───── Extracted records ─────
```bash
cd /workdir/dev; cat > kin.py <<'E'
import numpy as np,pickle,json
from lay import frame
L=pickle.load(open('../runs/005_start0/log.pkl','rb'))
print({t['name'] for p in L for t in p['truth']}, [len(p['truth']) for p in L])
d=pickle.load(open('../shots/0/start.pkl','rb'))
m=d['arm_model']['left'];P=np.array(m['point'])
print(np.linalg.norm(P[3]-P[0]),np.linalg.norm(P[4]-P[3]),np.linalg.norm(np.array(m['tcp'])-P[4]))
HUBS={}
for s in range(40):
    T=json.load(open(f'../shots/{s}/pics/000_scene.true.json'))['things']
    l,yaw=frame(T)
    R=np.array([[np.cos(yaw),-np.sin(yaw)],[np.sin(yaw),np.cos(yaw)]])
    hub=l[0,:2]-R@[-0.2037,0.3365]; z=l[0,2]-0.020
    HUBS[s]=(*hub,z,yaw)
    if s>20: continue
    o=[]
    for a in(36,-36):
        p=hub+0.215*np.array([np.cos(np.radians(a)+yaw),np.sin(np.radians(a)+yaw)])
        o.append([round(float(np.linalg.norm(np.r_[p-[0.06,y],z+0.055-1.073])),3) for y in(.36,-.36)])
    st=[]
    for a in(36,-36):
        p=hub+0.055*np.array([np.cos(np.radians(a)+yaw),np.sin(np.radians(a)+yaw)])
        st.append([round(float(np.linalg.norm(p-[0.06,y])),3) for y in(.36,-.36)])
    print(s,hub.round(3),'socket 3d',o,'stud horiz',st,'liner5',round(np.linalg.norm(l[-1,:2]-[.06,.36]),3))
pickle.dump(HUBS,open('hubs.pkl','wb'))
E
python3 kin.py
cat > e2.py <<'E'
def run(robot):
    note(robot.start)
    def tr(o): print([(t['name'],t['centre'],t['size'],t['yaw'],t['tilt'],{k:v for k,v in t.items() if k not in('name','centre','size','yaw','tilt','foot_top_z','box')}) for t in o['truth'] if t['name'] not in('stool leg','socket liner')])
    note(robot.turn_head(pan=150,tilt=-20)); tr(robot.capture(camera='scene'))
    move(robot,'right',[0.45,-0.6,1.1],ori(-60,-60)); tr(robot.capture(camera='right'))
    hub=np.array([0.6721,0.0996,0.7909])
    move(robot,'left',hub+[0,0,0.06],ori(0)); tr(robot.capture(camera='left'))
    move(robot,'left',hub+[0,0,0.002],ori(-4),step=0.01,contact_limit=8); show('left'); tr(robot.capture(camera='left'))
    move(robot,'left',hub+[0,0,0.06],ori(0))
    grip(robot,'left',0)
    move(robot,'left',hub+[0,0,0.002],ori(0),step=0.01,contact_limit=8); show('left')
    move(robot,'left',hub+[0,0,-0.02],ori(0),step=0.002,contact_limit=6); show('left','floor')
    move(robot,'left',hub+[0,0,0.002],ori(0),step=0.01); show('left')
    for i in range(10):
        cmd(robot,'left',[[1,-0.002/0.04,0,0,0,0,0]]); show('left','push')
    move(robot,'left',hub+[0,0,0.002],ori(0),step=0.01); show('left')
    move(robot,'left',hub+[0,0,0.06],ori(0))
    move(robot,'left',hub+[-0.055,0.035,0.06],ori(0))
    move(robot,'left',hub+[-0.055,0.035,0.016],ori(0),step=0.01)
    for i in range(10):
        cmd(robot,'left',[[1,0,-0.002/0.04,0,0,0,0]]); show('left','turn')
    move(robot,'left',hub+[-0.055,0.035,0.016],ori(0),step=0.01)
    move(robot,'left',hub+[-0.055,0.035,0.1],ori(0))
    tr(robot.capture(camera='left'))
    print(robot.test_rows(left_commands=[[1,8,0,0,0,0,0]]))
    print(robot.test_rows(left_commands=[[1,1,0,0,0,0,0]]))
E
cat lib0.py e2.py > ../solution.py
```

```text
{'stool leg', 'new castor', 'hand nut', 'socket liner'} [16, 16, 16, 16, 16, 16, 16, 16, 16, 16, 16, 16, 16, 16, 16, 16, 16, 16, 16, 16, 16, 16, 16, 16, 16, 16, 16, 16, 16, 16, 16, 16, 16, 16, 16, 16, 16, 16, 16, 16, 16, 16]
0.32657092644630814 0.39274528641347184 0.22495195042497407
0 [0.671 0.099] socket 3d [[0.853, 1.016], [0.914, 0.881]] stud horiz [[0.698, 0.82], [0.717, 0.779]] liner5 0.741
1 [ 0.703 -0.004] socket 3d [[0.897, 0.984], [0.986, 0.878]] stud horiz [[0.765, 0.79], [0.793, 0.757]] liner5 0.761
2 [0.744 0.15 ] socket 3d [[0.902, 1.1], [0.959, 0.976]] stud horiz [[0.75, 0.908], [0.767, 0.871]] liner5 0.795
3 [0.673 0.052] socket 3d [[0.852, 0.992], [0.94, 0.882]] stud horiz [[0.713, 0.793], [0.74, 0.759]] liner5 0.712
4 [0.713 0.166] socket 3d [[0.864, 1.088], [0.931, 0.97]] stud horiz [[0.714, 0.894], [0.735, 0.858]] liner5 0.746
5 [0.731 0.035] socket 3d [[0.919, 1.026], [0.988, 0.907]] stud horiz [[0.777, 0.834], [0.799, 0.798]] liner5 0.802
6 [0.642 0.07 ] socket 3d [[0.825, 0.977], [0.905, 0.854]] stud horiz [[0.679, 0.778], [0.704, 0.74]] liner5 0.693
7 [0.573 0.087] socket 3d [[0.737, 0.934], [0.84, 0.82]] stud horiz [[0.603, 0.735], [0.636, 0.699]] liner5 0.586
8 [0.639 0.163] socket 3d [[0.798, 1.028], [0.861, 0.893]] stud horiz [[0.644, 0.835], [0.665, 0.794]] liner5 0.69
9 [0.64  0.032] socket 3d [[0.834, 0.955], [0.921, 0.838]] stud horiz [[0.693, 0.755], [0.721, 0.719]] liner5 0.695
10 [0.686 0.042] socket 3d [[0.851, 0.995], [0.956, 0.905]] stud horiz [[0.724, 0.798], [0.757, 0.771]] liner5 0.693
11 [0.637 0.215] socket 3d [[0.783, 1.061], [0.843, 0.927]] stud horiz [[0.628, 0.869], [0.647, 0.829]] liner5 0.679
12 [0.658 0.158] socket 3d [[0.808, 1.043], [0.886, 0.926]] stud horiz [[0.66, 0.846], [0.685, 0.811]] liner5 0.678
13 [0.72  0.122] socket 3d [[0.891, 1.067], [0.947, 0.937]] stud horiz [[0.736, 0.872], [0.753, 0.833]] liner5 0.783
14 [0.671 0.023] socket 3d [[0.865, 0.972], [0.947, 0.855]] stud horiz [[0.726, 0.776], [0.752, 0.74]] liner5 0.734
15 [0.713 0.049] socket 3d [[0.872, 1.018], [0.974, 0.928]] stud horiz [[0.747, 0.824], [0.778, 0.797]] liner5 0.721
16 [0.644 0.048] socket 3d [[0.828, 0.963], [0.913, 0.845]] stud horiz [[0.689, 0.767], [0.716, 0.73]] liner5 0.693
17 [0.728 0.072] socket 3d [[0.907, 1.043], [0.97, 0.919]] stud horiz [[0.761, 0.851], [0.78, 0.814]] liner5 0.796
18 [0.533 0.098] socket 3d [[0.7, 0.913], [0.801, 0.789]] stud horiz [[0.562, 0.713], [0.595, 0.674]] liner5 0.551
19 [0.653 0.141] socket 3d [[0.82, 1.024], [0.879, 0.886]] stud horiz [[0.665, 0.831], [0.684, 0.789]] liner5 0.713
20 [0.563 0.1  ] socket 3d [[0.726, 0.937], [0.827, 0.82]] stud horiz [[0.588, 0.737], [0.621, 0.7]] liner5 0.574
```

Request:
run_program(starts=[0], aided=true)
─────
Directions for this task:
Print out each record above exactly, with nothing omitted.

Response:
```bash
cd /workdir/dev; cat > kin.py <<'E'
import numpy as np,pickle,json
from lay import frame
L=pickle.load(open('../runs/005_start0/log.pkl','rb'))
print({t['name'] for p in L for t in p['truth']}, [len(p['truth']) for p in L])
d=pickle.load(open('../shots/0/start.pkl','rb'))
m=d['arm_model']['left'];P=np.array(m['point'])
print(np.linalg.norm(P[3]-P[0]),np.linalg.norm(P[4]-P[3]),np.linalg.norm(np.array(m['tcp'])-P[4]))
HUBS={}
for s in range(40):
    T=json.load(open(f'../shots/{s}/pics/000_scene.true.json'))['things']
    l,yaw=frame(T)
    R=np.array([[np.cos(yaw),-np.sin(yaw)],[np.sin(yaw),np.cos(yaw)]])
    hub=l[0,:2]-R@[-0.2037,0.3365]; z=l[0,2]-0.020
    HUBS[s]=(*hub,z,yaw)
    if s>20: continue
    o=[]
    for a in(36,-36):
        p=hub+0.215*np.array([np.cos(np.radians(a)+yaw),np.sin(np.radians(a)+yaw)])
        o.append([round(float(np.linalg.norm(np.r_[p-[0.06,y],z+0.055-1.073])),3) for y in(.36,-.36)])
    st=[]
    for a in(36,-36):
        p=hub+0.055*np.array([np.cos(np.radians(a)+yaw),np.sin(np.radians(a)+yaw)])
        st.append([round(float(np.linalg.norm(p-[0.06,y])),3) for y in(.36,-.36)])
    print(s,hub.round(3),'socket 3d',o,'stud horiz',st,'liner5',round(np.linalg.norm(l[-1,:2]-[.06,.36]),3))
pickle.dump(HUBS,open('hubs.pkl','wb'))
E
python3 kin.py
cat > e2.py <<'E'
def run(robot):
    note(robot.start)
    def tr(o): print([(t['name'],t['centre'],t['size'],t['yaw'],t['tilt'],{k:v for k,v in t.items() if k not in('name','centre','size','yaw','tilt','foot_top_z','box')}) for t in o['truth'] if t['name'] not in('stool leg','socket liner')])
    note(robot.turn_head(pan=150,tilt=-20)); tr(robot.capture(camera='scene'))
    move(robot,'right',[0.45,-0.6,1.1],ori(-60,-60)); tr(robot.capture(camera='right'))
    hub=np.array([0.6721,0.0996,0.7909])
    move(robot,'left',hub+[0,0,0.06],ori(0)); tr(robot.capture(camera='left'))
    move(robot,'left',hub+[0,0,0.002],ori(-4),step=0.01,contact_limit=8); show('left'); tr(robot.capture(camera='left'))
    move(robot,'left',hub+[0,0,0.06],ori(0))
    grip(robot,'left',0)
    move(robot,'left',hub+[0,0,0.002],ori(0),step=0.01,contact_limit=8); show('left')
    move(robot,'left',hub+[0,0,-0.02],ori(0),step=0.002,contact_limit=6); show('left','floor')
    move(robot,'left',hub+[0,0,0.002],ori(0),step=0.01); show('left')
    for i in range(10):
        cmd(robot,'left',[[1,-0.002/0.04,0,0,0,0,0]]); show('left','push')
    move(robot,'left',hub+[0,0,0.002],ori(0),step=0.01); show('left')
    move(robot,'left',hub+[0,0,0.06],ori(0))
    move(robot,'left',hub+[-0.055,0.035,0.06],ori(0))
    move(robot,'left',hub+[-0.055,0.035,0.016],ori(0),step=0.01)
    for i in range(10):
        cmd(robot,'left',[[1,0,-0.002/0.04,0,0,0,0]]); show('left','turn')
    move(robot,'left',hub+[-0.055,0.035,0.016],ori(0),step=0.01)
    move(robot,'left',hub+[-0.055,0.035,0.1],ori(0))
    tr(robot.capture(camera='left'))
    print(robot.test_rows(left_commands=[[1,8,0,0,0,0,0]]))
    print(robot.test_rows(left_commands=[[1,1,0,0,0,0,0]]))
E
cat lib0.py e2.py > ../solution.py
```

```text
{'stool leg', 'new castor', 'hand nut', 'socket liner'} [16, 16, 16, 16, 16, 16, 16, 16, 16, 16, 16, 16, 16, 16, 16, 16, 16, 16, 16, 16, 16, 16, 16, 16, 16, 16, 16, 16, 16, 16, 16, 16, 16, 16, 16, 16, 16, 16, 16, 16, 16, 16]
0.32657092644630814 0.39274528641347184 0.22495195042497407
0 [0.671 0.099] socket 3d [[0.853, 1.016], [0.914, 0.881]] stud horiz [[0.698, 0.82], [0.717, 0.779]] liner5 0.741
1 [ 0.703 -0.004] socket 3d [[0.897, 0.984], [0.986, 0.878]] stud horiz [[0.765, 0.79], [0.793, 0.757]] liner5 0.761
2 [0.744 0.15 ] socket 3d [[0.902, 1.1], [0.959, 0.976]] stud horiz [[0.75, 0.908], [0.767, 0.871]] liner5 0.795
3 [0.673 0.052] socket 3d [[0.852, 0.992], [0.94, 0.882]] stud horiz [[0.713, 0.793], [0.74, 0.759]] liner5 0.712
4 [0.713 0.166] socket 3d [[0.864, 1.088], [0.931, 0.97]] stud horiz [[0.714, 0.894], [0.735, 0.858]] liner5 0.746
5 [0.731 0.035] socket 3d [[0.919, 1.026], [0.988, 0.907]] stud horiz [[0.777, 0.834], [0.799, 0.798]] liner5 0.802
6 [0.642 0.07 ] socket 3d [[0.825, 0.977], [0.905, 0.854]] stud horiz [[0.679, 0.778], [0.704, 0.74]] liner5 0.693
7 [0.573 0.087] socket 3d [[0.737, 0.934], [0.84, 0.82]] stud horiz [[0.603, 0.735], [0.636, 0.699]] liner5 0.586
8 [0.639 0.163] socket 3d [[0.798, 1.028], [0.861, 0.893]] stud horiz [[0.644, 0.835], [0.665, 0.794]] liner5 0.69
9 [0.64  0.032] socket 3d [[0.834, 0.955], [0.921, 0.838]] stud horiz [[0.693, 0.755], [0.721, 0.719]] liner5 0.695
10 [0.686 0.042] socket 3d [[0.851, 0.995], [0.956, 0.905]] stud horiz [[0.724, 0.798], [0.757, 0.771]] liner5 0.693
11 [0.637 0.215] socket 3d [[0.783, 1.061], [0.843, 0.927]] stud horiz [[0.628, 0.869], [0.647, 0.829]] liner5 0.679
12 [0.658 0.158] socket 3d [[0.808, 1.043], [0.886, 0.926]] stud horiz [[0.66, 0.846], [0.685, 0.811]] liner5 0.678
13 [0.72  0.122] socket 3d [[0.891, 1.067], [0.947, 0.937]] stud horiz [[0.736, 0.872], [0.753, 0.833]] liner5 0.783
14 [0.671 0.023] socket 3d [[0.865, 0.972], [0.947, 0.855]] stud horiz [[0.726, 0.776], [0.752, 0.74]] liner5 0.734
15 [0.713 0.049] socket 3d [[0.872, 1.018], [0.974, 0.928]] stud horiz [[0.747, 0.824], [0.778, 0.797]] liner5 0.721
16 [0.644 0.048] socket 3d [[0.828, 0.963], [0.913, 0.845]] stud horiz [[0.689, 0.767], [0.716, 0.73]] liner5 0.693
17 [0.728 0.072] socket 3d [[0.907, 1.043], [0.97, 0.919]] stud horiz [[0.761, 0.851], [0.78, 0.814]] liner5 0.796
18 [0.533 0.098] socket 3d [[0.7, 0.913], [0.801, 0.789]] stud horiz [[0.562, 0.713], [0.595, 0.674]] liner5 0.551
19 [0.653 0.141] socket 3d [[0.82, 1.024], [0.879, 0.886]] stud horiz [[0.665, 0.831], [0.684, 0.789]] liner5 0.713
20 [0.563 0.1  ] socket 3d [[0.726, 0.937], [0.827, 0.82]] stud horiz [[0.588, 0.737], [0.621, 0.7]] liner5 0.574
```

Request:
run_program(starts=[0], aided=true)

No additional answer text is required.